Climate change’s impact on agriculture
A study by the Southeast Asian Regional Center for Graduate Study and Research in Agriculture (Searca) states that changes in climatic patterns consequently alter the spatial distribution of agro-ecological zones, habitats, distribution patterns of plant diseases and pests, fish populations, and ocean circulation patterns that can significantly affect agriculture and food production.
The manifestation of identified climate change-induced hazards and risks to agriculture will vary due to differences in geographical and socioeconomic conditions across the region, according to the Searca study in 2013.
Lim noted that agrobiodiversity remains the main raw material for agroecosystems to cope with climate change as it contains the reservoir of traits for plant and animal breeders and farmers to select resilient, climate-ready germplasm, and produce new breeds, citing a study by Marambe and Silva.
Protected areas’ limited defense
Climate change is likely to result in biodiversity loss, forest degradation, and reduction, migration and extinction of species.
Citing a World Wide Fund for Nature (WWF) report, Lim said protected areas indeed have a limited defense against climate change and they should be improved to withstand climate impacts.
“Climate change also adds to pressures of already vulnerable biodiversity hotspots. If there is a significant rise in sea level, all wetland and marine and coastal Asean Heritage Parks (AHPs) will be affected,” she explained.
According to WWF, Lim noted, species existing in about 60 percent of AHPs are vulnerable to climate change due to decreasing niche space, considering these AHPs are 1,000 meters above sea level.
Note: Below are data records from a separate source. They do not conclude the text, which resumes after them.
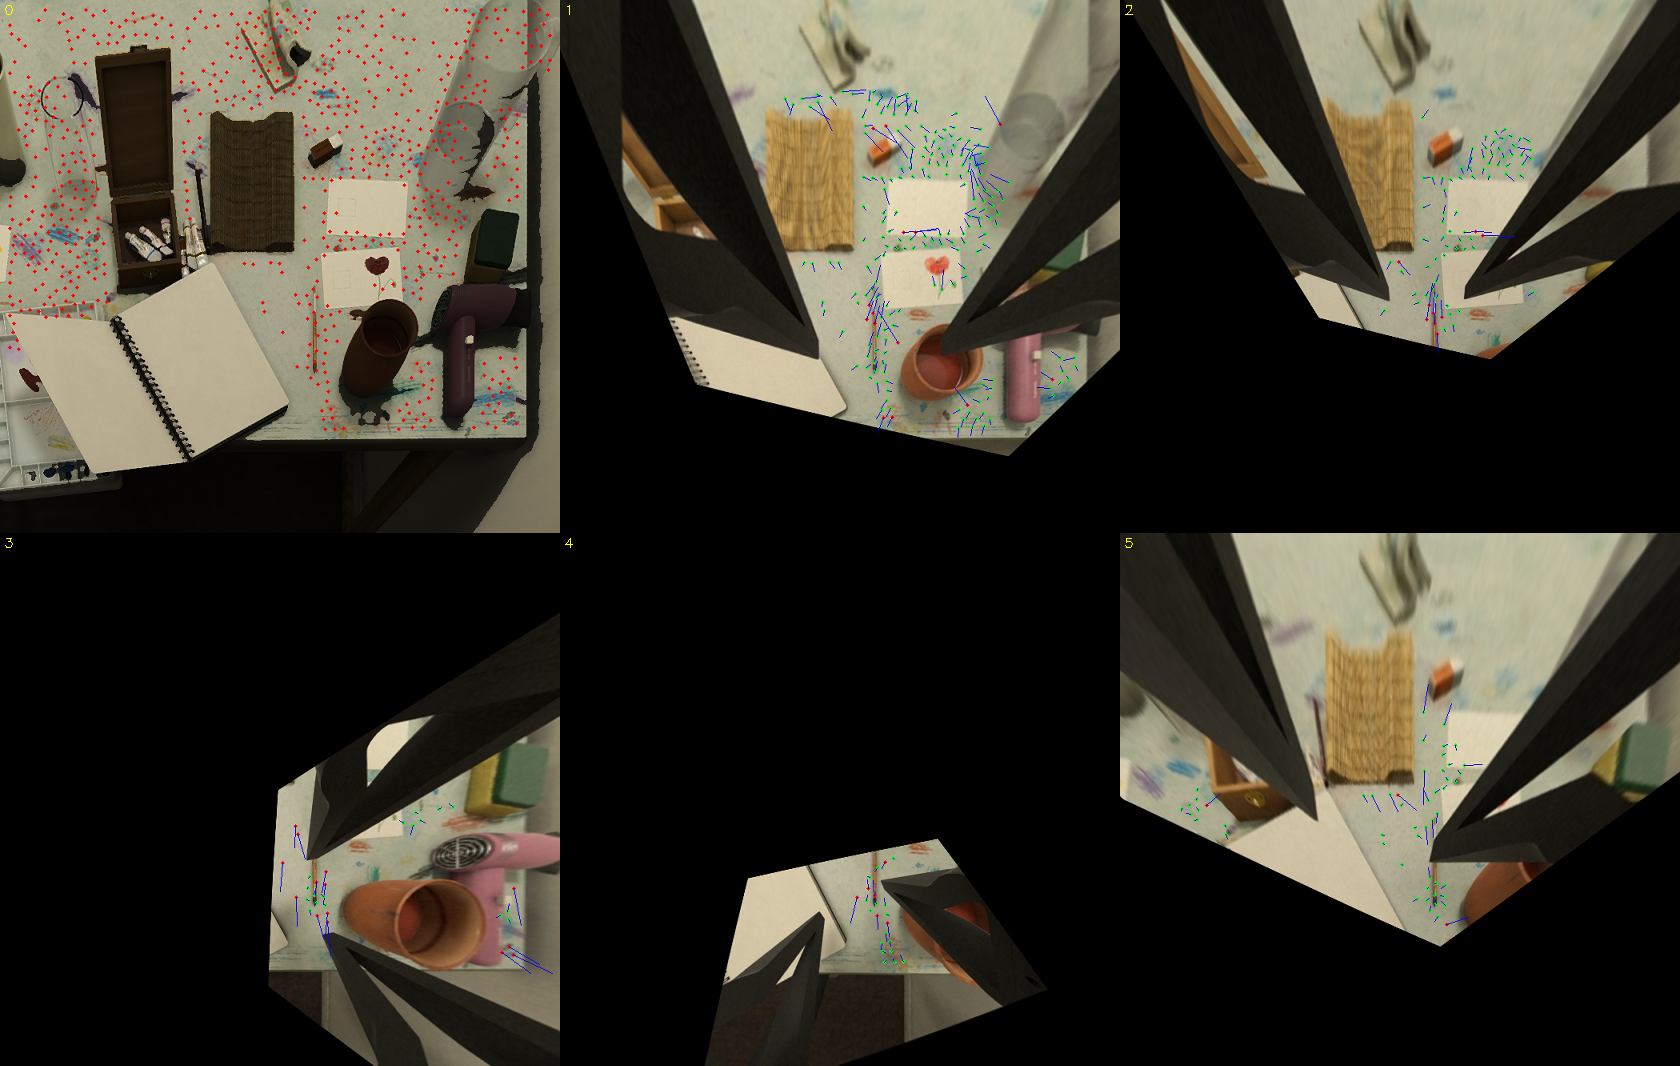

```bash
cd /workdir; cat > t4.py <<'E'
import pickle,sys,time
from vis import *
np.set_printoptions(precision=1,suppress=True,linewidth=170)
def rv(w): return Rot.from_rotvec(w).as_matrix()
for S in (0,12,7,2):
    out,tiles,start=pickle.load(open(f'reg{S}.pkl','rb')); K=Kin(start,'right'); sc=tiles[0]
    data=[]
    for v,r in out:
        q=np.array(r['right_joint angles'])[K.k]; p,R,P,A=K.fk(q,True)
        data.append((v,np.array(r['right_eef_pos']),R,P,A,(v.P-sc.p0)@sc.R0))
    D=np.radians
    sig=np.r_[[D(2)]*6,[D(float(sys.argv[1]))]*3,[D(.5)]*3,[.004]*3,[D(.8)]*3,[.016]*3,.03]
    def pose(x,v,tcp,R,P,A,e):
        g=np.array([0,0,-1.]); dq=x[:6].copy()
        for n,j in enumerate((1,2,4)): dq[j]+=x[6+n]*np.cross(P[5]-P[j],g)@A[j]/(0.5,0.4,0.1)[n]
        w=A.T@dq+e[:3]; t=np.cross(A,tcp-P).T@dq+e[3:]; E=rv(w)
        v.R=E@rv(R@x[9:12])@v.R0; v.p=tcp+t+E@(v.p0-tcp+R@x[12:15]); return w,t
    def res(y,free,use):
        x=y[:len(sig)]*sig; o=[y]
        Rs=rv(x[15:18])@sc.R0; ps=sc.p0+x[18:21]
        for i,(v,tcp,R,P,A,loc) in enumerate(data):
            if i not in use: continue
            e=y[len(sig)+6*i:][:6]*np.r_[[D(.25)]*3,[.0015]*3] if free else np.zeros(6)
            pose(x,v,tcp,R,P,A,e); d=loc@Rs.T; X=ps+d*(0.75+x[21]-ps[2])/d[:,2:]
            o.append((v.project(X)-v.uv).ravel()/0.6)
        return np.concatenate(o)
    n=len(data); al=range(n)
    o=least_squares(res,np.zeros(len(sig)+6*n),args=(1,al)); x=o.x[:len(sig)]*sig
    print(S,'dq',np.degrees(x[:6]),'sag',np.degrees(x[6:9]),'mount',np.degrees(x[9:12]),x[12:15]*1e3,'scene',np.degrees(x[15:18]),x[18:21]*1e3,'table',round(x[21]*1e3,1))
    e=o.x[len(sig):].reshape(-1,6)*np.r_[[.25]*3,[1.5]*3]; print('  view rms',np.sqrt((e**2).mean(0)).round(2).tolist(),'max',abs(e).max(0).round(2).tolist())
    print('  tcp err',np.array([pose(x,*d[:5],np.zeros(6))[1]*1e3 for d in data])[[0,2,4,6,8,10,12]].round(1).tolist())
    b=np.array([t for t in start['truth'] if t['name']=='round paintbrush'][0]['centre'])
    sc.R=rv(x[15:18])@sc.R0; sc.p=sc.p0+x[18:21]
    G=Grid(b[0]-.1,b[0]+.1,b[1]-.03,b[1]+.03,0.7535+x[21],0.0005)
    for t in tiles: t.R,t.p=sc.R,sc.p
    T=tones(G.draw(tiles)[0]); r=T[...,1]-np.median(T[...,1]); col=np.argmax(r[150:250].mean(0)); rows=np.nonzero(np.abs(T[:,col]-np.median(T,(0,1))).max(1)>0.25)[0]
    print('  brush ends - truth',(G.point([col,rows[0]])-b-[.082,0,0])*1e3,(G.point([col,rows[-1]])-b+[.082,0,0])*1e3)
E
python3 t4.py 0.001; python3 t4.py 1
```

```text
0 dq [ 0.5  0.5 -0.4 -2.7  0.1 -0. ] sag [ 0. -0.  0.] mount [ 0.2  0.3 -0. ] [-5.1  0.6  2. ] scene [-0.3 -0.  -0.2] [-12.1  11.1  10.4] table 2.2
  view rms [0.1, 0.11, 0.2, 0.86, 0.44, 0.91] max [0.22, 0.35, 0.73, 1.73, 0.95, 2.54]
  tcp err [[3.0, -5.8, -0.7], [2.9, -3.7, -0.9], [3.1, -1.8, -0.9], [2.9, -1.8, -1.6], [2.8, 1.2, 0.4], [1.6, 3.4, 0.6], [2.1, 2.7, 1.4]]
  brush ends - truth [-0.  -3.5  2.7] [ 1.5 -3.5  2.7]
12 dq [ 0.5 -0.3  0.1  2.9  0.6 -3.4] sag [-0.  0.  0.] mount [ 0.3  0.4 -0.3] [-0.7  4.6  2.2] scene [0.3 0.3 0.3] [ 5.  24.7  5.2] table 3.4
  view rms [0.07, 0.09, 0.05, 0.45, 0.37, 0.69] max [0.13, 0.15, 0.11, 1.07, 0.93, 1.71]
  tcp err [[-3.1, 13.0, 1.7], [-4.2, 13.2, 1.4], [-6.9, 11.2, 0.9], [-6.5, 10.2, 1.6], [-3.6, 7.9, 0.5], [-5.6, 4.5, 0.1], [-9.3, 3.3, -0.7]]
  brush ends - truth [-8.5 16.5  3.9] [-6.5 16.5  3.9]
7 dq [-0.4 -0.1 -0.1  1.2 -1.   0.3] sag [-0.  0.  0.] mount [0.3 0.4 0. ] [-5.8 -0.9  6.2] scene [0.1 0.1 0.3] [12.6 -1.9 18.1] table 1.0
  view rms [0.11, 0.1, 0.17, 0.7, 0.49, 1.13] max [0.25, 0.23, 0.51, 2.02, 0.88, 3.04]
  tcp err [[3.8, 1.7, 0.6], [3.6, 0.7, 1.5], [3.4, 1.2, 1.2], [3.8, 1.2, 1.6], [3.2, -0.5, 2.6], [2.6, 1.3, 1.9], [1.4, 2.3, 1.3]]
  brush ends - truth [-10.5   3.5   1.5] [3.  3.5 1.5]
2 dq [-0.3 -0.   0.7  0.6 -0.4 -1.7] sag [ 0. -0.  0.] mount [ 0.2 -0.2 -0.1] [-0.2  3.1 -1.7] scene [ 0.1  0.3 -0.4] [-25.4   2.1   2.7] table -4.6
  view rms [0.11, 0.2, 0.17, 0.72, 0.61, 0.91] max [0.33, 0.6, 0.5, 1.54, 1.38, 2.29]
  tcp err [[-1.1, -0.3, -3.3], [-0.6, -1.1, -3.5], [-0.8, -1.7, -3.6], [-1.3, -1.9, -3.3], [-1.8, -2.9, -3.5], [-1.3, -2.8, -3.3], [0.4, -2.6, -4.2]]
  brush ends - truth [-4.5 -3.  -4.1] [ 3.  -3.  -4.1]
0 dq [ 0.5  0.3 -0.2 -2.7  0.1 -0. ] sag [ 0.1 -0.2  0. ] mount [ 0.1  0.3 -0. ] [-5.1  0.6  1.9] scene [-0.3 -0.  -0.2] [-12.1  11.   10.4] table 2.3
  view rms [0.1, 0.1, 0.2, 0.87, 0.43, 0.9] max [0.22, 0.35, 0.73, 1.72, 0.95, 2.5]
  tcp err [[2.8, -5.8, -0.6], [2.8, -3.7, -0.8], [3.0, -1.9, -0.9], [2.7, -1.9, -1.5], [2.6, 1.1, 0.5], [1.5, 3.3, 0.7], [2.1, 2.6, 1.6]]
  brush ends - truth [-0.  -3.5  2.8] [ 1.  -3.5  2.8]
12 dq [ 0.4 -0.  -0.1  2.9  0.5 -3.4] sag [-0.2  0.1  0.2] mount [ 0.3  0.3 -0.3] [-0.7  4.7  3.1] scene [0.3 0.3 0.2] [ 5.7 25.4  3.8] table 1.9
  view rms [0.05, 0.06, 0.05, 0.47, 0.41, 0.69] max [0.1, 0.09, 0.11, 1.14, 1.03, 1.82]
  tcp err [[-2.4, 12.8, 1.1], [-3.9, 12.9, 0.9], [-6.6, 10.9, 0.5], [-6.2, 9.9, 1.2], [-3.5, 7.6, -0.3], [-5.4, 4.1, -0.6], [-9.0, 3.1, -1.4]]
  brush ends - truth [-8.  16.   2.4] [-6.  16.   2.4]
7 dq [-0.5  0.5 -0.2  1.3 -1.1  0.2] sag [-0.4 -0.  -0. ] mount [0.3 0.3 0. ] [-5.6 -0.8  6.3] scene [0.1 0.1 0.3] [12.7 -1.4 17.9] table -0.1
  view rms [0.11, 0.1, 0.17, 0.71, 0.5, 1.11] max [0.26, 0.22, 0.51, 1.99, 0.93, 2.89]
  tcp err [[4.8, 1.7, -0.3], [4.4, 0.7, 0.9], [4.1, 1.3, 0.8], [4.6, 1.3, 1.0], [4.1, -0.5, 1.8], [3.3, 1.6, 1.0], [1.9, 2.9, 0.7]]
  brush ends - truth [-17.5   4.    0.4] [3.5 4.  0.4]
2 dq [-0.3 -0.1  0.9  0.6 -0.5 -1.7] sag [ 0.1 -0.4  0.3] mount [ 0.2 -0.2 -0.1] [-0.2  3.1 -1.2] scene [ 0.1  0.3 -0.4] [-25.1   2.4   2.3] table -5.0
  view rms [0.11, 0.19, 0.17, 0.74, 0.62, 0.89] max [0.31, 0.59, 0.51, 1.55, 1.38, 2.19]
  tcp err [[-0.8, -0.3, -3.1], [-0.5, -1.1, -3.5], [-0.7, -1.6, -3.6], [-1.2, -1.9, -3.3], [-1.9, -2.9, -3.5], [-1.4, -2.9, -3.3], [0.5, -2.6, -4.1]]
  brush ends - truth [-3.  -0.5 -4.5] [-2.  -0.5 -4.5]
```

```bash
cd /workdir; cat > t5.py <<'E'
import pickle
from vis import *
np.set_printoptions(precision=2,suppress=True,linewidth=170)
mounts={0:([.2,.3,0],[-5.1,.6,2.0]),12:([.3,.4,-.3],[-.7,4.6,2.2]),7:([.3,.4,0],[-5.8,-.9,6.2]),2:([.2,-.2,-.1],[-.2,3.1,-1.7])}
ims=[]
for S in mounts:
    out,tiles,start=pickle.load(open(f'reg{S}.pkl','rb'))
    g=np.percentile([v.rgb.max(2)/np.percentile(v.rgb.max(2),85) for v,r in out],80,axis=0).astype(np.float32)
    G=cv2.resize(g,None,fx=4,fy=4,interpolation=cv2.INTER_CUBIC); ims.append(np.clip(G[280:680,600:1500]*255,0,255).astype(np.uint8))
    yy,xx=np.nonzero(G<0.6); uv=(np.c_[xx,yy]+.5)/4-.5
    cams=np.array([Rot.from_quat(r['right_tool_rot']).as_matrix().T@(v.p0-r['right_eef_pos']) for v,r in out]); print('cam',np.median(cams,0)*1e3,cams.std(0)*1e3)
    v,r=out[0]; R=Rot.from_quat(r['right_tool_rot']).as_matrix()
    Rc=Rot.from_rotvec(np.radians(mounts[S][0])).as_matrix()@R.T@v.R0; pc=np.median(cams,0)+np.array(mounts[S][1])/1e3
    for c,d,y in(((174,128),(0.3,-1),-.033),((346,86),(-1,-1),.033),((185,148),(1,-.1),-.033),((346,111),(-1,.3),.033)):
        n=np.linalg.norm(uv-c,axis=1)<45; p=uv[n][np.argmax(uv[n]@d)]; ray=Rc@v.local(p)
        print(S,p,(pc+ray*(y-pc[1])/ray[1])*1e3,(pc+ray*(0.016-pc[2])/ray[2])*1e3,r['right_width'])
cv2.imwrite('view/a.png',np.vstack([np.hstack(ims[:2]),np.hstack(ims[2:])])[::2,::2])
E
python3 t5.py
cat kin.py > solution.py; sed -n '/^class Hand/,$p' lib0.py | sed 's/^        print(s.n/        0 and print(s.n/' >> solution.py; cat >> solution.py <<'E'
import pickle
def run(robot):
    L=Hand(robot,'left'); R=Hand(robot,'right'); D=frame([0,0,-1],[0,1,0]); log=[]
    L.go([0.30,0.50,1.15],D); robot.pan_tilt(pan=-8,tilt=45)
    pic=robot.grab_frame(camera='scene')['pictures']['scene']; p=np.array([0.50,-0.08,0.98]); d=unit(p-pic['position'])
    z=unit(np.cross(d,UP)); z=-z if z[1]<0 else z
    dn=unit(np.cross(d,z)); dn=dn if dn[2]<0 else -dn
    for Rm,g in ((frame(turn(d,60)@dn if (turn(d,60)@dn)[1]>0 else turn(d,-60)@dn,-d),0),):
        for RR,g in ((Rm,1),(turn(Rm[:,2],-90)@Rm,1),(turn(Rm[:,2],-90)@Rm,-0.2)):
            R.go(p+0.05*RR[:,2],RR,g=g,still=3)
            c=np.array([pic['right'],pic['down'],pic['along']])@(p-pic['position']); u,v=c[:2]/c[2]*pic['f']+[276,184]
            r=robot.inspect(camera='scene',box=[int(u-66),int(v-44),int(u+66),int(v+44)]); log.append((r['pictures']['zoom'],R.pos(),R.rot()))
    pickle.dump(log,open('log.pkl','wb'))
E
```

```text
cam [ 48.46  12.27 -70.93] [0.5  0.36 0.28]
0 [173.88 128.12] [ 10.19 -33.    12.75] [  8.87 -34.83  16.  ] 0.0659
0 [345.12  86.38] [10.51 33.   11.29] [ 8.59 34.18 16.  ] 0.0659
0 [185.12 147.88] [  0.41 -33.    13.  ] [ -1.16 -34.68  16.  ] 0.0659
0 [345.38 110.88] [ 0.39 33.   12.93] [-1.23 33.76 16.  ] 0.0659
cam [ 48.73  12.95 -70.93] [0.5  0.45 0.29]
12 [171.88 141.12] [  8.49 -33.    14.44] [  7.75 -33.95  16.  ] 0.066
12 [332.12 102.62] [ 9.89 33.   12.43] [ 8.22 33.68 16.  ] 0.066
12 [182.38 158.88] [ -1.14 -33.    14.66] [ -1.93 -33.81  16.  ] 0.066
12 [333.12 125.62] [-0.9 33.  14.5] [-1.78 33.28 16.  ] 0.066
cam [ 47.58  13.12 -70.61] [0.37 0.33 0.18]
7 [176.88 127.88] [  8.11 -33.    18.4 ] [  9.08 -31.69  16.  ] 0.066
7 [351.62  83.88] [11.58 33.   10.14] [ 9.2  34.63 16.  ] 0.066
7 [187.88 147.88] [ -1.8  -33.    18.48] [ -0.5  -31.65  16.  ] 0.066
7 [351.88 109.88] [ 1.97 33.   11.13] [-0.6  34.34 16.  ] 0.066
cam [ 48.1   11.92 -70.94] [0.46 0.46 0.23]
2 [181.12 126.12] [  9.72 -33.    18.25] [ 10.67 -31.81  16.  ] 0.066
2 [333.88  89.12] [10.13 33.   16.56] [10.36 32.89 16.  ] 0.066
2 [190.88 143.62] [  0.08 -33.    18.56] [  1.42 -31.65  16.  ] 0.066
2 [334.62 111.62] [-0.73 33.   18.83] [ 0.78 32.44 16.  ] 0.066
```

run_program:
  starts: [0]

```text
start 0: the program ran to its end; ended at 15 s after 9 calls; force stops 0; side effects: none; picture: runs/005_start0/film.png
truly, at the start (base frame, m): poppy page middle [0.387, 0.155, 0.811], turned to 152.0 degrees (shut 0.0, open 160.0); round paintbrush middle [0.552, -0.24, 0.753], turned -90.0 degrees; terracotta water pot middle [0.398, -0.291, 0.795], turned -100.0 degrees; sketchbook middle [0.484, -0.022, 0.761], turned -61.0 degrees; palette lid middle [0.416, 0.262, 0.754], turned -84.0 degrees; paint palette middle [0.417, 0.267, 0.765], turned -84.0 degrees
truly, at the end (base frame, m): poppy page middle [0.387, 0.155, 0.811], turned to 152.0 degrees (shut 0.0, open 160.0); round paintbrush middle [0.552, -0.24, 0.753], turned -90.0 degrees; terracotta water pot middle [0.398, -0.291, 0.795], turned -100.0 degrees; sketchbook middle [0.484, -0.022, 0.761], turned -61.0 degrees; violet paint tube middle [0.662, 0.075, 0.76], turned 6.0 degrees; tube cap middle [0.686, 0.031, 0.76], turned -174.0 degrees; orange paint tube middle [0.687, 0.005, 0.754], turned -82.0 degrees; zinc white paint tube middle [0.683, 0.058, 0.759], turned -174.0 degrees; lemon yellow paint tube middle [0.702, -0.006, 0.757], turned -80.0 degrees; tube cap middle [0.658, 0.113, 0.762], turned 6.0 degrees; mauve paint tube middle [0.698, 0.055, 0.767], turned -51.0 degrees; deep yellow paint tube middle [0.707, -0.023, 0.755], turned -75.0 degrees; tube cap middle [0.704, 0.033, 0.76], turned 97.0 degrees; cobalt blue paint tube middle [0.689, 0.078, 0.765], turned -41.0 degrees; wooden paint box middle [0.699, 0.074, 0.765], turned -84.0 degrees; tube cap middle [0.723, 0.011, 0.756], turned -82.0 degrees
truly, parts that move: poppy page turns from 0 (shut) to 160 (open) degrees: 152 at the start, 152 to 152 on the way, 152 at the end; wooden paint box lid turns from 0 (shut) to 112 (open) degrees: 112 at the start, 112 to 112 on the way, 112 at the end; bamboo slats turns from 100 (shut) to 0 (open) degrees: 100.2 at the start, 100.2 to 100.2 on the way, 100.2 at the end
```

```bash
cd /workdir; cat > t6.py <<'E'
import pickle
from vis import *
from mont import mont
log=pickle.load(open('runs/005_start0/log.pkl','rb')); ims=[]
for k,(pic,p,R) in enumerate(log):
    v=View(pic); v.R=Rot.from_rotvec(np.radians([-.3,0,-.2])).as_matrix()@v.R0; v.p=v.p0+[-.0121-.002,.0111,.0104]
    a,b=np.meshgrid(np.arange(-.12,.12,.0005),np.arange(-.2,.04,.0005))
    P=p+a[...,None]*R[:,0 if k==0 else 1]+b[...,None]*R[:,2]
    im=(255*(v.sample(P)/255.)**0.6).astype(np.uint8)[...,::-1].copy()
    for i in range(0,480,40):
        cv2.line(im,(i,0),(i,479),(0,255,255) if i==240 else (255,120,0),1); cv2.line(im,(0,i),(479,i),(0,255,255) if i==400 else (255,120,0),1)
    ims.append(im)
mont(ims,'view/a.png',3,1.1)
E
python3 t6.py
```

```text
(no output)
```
AHPs in Cambodia, the Philippines and Vietnam have been previously affected by past cyclones.
Lim pointed out that endangered plants and animals are the most common components in almost all AHPs that are sensitive to climate change.
Zoonotic disease
Biodiversity loss and climate change aggravate the threat of zoonic diseases, Lim said.
“The exposure to vectors is increased or altered by activities connected to deforestation, such as mining, hydroelectric projects, road construction, mineral exploitation and agriculture. [They] have a profound impact, not only on the biology of vectors or potential vector populations, but also on the exposure of both native populations in the area and migrant populations,” she explained.
Lim pointed out that land-use changes are also associated with the creation of road networks, further enhancing pressures on wildlife populations.
“A series of emerging infectious diseases, for example, severe acute respiratory syndrome, Ebola and Middle East respiratory syndrome, have been linked to wildlife use, trade and consumption,” she said.
Mainstreaming biodiversity
How can mainstreaming biodiversity conservation help mitigate the impact of climate change and reduce, if not totally avoid yet another global pandemic?
Lim said that in many cases, different national government agencies work on climate change and biodiversity separately.
She pointed out that “convergence” among relevant stakeholders on both issues is necessary to comply with commitments to both the United Nations Framework Convention on Climate Change and the CBD.
“Regionally, there is a recognition of the vulnerability of Asean to the impacts of climate change. But an understanding of biodiversity conservation as an effective mitigating measure against climate change impacts needs to be emphasized,” Lim said.
“Increased collaboration, sharing of expertise and public awareness on the interrelationship between climate change and biodiversity are crucial to addressing these twin issues,” she added.
According to Lim, there is already an increasing recognition that protected areas may buffer against the emergence of novel infectious diseases by avoiding drastic changes in host/reservoir abundance and distribution and reducing contact rates between humans, livestock and wildlife.
The current Covid-19 pandemic further emphasizes the fact that protected areas are at the forefront of preventing future disease outbreaks by maintaining ecosystem integrity, she said.